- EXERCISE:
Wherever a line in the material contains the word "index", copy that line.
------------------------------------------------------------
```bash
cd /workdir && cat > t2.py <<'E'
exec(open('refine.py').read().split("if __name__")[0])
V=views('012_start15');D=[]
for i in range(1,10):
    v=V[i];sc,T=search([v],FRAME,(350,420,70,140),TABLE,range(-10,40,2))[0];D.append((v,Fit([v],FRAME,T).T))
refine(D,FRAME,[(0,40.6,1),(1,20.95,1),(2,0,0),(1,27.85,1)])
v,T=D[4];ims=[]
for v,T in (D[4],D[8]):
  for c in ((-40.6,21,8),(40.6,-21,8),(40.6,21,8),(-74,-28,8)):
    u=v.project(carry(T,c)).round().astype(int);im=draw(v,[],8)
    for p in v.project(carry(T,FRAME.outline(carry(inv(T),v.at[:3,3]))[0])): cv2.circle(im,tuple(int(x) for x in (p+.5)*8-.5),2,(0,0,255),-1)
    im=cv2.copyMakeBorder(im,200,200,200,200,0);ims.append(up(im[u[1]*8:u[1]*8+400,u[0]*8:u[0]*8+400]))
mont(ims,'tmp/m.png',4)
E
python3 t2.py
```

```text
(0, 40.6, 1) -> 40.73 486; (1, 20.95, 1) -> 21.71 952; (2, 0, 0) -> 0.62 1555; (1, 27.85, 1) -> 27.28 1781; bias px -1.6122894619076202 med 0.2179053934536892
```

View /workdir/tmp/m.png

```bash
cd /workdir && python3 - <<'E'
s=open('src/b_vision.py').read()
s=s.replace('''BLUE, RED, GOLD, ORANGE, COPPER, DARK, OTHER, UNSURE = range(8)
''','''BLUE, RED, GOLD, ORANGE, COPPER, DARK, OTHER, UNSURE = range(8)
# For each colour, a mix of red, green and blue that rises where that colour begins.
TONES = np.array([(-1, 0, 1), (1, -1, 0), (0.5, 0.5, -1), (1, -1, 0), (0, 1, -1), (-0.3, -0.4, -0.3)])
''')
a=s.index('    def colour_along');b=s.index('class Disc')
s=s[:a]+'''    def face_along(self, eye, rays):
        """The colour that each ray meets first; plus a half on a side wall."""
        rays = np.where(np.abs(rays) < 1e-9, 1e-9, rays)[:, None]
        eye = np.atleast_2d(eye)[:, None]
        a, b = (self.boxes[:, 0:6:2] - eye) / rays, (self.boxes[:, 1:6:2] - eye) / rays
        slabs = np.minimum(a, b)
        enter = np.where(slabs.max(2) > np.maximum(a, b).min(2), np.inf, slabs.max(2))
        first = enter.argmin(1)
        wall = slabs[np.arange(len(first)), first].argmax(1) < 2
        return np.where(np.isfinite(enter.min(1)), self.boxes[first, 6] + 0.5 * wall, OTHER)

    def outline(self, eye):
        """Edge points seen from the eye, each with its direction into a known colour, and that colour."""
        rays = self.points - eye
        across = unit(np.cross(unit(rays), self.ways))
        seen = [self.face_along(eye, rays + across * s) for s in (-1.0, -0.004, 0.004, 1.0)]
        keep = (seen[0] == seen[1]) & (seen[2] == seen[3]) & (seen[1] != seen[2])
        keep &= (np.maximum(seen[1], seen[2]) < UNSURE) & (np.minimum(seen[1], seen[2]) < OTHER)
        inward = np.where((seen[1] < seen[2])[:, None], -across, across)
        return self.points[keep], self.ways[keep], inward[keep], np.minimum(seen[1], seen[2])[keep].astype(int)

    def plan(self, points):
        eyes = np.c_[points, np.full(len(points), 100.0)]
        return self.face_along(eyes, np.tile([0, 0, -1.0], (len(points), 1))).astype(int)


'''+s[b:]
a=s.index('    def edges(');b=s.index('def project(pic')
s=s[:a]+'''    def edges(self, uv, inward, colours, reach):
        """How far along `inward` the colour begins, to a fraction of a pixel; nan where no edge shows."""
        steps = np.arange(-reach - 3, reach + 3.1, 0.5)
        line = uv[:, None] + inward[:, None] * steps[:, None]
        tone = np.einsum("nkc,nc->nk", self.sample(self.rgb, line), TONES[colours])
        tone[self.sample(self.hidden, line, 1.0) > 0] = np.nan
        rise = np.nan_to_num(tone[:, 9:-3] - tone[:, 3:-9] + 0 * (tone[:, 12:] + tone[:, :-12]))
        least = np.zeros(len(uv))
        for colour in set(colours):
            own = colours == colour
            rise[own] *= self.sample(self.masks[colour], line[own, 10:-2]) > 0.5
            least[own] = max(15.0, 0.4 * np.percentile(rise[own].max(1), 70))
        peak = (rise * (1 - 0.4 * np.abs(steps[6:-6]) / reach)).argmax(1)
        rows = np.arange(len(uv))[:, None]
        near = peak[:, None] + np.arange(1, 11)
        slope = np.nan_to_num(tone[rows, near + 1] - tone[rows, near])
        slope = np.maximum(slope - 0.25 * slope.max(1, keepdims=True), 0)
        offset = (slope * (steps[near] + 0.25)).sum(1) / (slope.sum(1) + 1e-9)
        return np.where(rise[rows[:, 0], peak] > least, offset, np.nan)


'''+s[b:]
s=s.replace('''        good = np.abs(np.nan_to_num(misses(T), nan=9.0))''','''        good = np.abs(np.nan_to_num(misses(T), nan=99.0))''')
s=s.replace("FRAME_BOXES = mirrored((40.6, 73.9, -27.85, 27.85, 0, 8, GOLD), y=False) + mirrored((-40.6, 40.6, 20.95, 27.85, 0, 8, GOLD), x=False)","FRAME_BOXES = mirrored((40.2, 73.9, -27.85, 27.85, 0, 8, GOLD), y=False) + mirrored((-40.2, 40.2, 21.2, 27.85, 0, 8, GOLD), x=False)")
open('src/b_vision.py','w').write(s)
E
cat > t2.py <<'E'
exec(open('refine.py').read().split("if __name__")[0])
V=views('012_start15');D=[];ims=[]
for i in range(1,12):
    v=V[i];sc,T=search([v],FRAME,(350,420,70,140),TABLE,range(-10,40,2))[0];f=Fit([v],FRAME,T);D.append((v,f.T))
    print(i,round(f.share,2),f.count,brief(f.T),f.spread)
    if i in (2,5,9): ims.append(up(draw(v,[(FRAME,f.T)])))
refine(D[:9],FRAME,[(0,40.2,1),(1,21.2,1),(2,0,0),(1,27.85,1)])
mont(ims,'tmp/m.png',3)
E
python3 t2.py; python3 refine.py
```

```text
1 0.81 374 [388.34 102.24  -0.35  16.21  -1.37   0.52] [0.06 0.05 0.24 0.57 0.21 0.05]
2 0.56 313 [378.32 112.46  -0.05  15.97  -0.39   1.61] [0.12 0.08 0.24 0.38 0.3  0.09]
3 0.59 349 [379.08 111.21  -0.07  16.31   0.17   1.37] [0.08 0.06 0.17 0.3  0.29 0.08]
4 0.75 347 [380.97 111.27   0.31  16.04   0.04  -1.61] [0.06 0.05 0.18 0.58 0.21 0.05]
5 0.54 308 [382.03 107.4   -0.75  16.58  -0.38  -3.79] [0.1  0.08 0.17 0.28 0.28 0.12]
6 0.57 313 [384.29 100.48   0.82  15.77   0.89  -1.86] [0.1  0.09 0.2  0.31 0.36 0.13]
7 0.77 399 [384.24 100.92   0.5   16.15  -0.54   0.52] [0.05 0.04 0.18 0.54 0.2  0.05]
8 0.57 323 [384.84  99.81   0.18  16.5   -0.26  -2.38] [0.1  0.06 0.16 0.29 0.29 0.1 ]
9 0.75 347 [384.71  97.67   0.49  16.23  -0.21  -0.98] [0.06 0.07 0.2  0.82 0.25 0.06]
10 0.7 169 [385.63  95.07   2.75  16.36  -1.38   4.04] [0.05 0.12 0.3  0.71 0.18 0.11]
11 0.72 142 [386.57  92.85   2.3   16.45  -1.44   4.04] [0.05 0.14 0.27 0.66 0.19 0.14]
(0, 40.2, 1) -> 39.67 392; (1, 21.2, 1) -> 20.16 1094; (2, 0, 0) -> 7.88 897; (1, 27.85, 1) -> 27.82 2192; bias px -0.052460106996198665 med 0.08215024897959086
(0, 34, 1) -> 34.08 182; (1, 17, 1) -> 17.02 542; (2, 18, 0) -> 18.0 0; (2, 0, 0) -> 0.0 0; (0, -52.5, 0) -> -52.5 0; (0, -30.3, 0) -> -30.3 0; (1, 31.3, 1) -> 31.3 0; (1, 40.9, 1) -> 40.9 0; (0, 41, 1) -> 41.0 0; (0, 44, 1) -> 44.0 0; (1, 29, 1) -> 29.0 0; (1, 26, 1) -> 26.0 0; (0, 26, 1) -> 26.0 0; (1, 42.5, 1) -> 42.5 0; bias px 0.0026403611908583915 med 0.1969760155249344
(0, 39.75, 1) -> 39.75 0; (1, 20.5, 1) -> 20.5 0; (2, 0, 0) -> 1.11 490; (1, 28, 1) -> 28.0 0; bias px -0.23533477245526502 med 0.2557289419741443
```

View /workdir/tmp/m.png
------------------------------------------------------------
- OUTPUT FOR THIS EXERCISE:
a=s.index('    def colour_along');b=s.index('class Disc')
a=s.index('    def edges(');b=s.index('def project(pic')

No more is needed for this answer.